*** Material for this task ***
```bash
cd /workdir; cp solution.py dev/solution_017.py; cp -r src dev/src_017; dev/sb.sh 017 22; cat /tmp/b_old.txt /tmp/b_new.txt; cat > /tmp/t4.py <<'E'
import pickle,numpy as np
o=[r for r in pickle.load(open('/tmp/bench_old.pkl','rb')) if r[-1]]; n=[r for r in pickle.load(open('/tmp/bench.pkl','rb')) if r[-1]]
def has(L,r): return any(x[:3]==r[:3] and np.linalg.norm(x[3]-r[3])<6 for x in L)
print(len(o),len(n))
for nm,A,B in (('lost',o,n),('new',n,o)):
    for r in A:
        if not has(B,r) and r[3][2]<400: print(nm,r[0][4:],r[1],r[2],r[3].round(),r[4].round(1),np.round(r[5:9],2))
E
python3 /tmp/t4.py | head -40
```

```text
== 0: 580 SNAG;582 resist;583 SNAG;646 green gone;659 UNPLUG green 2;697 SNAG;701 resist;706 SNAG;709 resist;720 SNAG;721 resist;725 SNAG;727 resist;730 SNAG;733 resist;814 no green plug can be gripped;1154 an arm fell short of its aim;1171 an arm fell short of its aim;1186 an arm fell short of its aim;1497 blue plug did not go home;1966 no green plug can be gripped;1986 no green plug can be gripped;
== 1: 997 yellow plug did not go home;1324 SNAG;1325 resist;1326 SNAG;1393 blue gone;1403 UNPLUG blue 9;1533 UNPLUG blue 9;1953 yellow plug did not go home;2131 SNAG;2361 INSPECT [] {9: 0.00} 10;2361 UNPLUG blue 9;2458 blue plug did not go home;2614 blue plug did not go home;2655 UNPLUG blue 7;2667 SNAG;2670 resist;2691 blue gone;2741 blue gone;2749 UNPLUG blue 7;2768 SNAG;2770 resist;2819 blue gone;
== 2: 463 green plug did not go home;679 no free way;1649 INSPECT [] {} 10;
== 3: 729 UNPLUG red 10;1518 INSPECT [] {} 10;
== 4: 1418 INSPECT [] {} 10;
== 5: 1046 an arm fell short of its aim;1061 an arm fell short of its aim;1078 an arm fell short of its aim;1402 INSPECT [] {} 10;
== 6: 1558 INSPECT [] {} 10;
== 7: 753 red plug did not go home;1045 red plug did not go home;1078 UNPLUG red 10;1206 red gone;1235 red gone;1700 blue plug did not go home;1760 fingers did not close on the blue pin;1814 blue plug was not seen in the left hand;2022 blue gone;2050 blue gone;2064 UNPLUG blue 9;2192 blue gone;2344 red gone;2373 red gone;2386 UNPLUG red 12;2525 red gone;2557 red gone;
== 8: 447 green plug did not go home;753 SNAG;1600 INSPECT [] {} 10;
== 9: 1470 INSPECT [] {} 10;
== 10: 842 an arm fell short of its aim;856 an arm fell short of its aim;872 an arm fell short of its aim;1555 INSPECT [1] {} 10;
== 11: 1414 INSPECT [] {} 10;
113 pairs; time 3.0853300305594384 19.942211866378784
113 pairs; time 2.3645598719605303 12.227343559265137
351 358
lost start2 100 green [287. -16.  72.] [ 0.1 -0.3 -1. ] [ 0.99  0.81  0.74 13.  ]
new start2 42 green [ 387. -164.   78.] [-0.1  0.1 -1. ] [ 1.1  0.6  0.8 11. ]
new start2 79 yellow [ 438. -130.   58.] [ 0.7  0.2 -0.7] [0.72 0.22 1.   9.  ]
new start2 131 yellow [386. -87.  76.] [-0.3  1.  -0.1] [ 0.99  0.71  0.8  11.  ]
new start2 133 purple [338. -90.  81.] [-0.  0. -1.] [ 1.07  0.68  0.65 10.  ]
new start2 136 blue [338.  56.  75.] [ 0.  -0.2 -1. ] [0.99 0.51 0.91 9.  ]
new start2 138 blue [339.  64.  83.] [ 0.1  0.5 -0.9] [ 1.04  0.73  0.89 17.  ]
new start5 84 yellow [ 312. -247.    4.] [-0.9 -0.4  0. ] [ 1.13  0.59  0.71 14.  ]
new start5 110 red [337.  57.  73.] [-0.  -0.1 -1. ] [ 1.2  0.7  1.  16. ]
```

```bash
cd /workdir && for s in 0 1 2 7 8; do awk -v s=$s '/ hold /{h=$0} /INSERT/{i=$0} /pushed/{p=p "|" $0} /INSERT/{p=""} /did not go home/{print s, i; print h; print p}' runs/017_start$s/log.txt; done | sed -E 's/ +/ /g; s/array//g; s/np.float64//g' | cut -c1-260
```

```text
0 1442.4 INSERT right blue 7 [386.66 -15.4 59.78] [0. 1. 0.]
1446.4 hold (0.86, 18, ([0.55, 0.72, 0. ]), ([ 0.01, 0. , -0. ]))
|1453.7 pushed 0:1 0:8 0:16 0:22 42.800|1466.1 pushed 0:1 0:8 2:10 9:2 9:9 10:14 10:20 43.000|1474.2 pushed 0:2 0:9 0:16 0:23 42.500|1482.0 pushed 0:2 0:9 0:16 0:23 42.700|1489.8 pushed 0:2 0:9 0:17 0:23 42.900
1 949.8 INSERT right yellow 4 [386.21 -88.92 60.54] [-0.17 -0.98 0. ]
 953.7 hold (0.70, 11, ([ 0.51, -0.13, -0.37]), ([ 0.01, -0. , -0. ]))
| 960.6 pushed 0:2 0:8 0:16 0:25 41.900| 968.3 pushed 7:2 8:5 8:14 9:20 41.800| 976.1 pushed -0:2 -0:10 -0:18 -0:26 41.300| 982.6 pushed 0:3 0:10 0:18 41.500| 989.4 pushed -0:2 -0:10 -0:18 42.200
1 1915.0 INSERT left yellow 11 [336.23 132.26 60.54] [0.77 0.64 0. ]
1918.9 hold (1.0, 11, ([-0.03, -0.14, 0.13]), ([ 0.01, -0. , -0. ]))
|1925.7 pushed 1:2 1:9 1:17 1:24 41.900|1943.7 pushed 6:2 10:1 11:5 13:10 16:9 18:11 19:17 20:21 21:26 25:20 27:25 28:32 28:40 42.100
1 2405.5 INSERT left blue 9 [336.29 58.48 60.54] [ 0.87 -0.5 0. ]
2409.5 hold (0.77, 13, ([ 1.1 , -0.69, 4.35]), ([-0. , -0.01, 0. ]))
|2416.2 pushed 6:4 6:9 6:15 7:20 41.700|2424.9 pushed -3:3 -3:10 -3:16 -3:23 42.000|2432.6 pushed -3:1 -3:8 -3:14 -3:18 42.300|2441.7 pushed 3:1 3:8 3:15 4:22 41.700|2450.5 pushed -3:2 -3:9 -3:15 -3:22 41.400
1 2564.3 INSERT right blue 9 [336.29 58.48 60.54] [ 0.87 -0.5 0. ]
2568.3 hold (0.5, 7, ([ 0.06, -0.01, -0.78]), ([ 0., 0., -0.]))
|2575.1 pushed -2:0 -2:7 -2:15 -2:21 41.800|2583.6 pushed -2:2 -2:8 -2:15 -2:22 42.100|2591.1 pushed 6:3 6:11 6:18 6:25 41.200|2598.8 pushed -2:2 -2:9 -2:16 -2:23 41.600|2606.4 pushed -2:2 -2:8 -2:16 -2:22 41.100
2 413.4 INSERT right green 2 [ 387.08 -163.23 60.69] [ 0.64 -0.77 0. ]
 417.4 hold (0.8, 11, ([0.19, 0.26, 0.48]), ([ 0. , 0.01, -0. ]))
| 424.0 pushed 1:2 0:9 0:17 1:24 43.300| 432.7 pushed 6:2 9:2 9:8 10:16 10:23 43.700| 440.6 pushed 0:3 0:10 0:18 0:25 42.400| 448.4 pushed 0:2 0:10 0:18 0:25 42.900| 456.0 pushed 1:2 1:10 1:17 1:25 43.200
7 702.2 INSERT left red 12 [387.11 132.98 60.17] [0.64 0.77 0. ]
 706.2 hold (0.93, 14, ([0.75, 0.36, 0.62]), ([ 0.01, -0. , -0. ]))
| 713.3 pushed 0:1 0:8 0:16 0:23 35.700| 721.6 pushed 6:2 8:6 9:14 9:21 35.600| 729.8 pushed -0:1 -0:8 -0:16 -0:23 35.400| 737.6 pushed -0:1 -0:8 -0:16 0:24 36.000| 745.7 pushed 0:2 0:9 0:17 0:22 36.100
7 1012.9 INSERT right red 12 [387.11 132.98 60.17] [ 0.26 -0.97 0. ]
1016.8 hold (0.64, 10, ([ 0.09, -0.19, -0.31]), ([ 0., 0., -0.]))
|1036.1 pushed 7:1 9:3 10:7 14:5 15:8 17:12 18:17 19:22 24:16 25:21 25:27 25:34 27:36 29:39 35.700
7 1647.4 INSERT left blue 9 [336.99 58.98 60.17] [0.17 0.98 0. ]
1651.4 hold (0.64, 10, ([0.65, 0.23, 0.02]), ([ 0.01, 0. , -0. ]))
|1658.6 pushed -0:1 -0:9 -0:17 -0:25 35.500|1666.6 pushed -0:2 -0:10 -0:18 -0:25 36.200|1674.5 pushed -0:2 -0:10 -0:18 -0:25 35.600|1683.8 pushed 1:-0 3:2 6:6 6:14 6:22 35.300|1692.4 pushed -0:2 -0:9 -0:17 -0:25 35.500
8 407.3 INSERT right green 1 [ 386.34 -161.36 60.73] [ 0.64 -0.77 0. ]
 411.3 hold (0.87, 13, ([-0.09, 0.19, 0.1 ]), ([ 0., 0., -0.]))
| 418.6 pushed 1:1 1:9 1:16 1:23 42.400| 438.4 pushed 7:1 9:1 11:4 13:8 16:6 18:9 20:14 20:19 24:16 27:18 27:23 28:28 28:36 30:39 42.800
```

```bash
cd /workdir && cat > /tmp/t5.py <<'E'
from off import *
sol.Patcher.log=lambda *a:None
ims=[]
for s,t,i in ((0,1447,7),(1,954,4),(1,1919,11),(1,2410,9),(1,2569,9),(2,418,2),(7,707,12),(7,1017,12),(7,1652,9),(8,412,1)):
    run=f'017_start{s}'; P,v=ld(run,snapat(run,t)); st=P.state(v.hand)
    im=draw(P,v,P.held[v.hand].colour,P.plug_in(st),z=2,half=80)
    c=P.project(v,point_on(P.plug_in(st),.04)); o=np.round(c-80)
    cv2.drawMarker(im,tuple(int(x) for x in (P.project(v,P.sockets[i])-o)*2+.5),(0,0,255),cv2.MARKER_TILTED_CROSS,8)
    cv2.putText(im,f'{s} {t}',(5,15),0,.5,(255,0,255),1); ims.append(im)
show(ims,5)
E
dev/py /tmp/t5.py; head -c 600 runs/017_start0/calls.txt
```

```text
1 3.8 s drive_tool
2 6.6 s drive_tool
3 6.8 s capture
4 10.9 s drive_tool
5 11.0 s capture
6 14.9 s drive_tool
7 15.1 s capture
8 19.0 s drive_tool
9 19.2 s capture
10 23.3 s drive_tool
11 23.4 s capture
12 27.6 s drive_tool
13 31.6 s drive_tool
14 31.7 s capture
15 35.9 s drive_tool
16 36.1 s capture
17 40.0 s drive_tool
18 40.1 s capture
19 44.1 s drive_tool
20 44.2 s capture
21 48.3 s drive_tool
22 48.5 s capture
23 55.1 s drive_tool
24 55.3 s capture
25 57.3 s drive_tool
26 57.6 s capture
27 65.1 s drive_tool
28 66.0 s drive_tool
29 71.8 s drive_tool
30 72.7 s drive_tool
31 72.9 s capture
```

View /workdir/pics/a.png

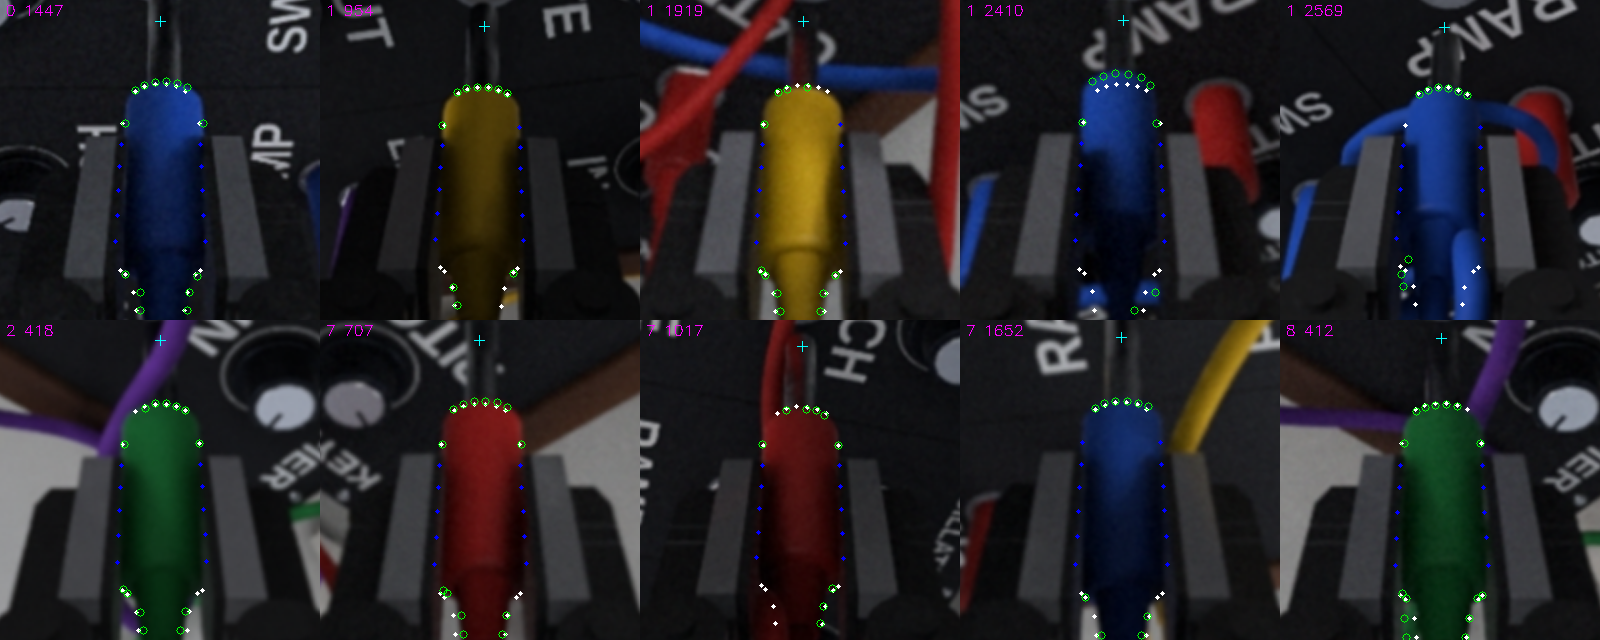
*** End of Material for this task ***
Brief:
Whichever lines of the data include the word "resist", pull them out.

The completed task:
== 0: 580 SNAG;582 resist;583 SNAG;646 green gone;659 UNPLUG green 2;697 SNAG;701 resist;706 SNAG;709 resist;720 SNAG;721 resist;725 SNAG;727 resist;730 SNAG;733 resist;814 no green plug can be gripped;1154 an arm fell short of its aim;1171 an arm fell short of its aim;1186 an arm fell short of its aim;1497 blue plug did not go home;1966 no green plug can be gripped;1986 no green plug can be gripped;
== 1: 997 yellow plug did not go home;1324 SNAG;1325 resist;1326 SNAG;1393 blue gone;1403 UNPLUG blue 9;1533 UNPLUG blue 9;1953 yellow plug did not go home;2131 SNAG;2361 INSPECT [] {9: 0.00} 10;2361 UNPLUG blue 9;2458 blue plug did not go home;2614 blue plug did not go home;2655 UNPLUG blue 7;2667 SNAG;2670 resist;2691 blue gone;2741 blue gone;2749 UNPLUG blue 7;2768 SNAG;2770 resist;2819 blue gone;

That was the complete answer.